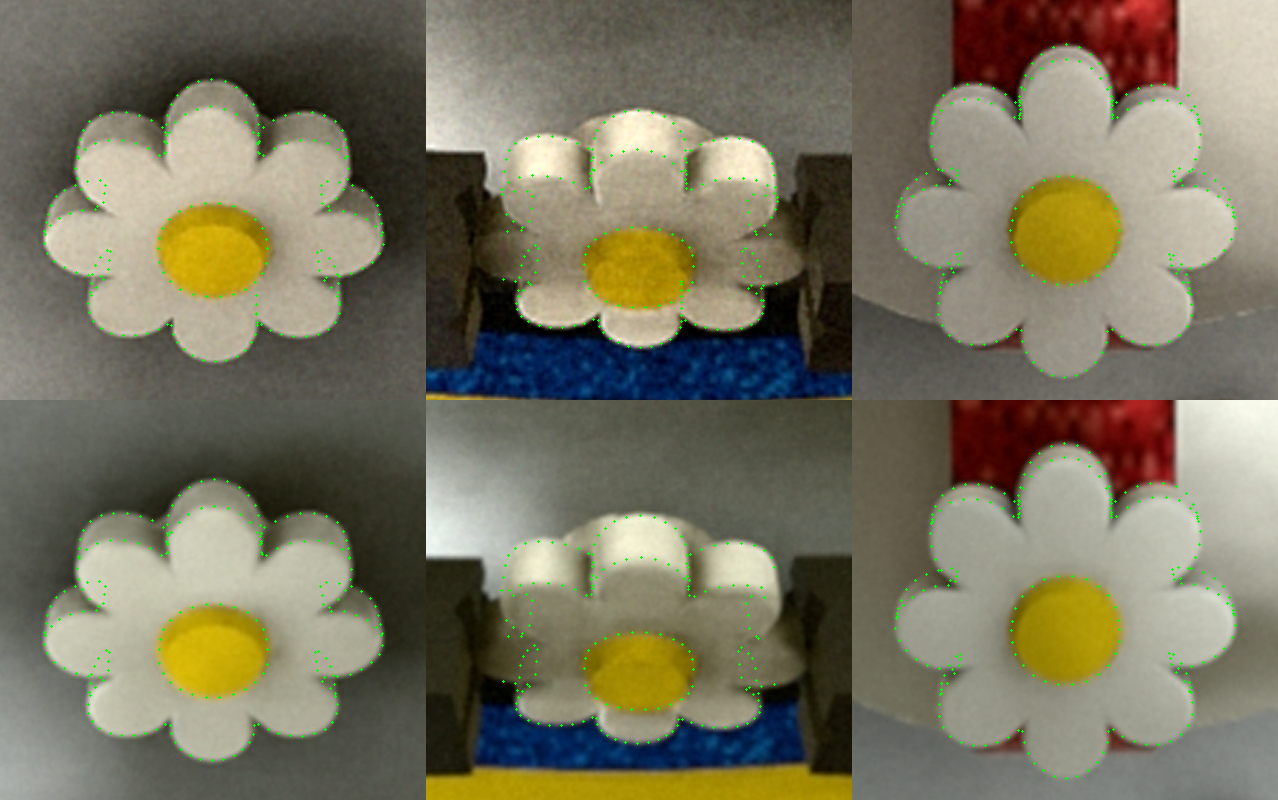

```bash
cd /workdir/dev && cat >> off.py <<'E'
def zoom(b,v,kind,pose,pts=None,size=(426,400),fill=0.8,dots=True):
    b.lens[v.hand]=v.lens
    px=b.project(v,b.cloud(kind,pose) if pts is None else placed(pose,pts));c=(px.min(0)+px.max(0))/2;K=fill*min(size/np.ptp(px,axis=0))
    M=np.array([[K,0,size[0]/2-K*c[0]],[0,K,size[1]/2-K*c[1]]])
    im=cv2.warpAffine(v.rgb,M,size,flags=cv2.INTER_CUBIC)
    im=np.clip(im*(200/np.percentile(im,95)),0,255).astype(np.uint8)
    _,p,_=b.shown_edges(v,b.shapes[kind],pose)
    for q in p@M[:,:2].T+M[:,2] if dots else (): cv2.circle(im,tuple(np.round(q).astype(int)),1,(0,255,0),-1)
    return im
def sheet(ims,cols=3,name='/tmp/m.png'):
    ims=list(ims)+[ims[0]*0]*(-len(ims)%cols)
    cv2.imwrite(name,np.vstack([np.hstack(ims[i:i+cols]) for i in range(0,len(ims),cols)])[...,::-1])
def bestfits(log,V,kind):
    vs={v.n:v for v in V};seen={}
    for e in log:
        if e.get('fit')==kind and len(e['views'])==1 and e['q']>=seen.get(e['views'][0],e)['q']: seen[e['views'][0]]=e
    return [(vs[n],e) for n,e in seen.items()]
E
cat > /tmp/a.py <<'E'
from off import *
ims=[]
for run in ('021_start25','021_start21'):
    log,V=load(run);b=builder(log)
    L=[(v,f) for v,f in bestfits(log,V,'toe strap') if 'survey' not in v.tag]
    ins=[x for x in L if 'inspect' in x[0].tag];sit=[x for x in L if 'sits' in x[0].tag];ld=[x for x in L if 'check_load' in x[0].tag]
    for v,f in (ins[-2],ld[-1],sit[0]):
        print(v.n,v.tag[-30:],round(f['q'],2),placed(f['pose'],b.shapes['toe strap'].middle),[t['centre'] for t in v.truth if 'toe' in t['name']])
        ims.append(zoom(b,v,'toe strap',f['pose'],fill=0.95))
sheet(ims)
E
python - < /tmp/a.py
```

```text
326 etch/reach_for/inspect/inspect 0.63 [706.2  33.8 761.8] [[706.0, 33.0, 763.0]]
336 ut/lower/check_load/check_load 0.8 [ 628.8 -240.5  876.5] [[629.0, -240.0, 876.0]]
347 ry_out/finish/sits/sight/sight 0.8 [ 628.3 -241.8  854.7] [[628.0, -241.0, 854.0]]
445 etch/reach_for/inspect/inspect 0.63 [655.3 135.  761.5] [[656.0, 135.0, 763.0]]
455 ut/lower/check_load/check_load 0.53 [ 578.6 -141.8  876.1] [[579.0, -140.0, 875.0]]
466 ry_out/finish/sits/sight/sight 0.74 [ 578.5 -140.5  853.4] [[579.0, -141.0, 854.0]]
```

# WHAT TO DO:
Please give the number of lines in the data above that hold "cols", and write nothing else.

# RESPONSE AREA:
3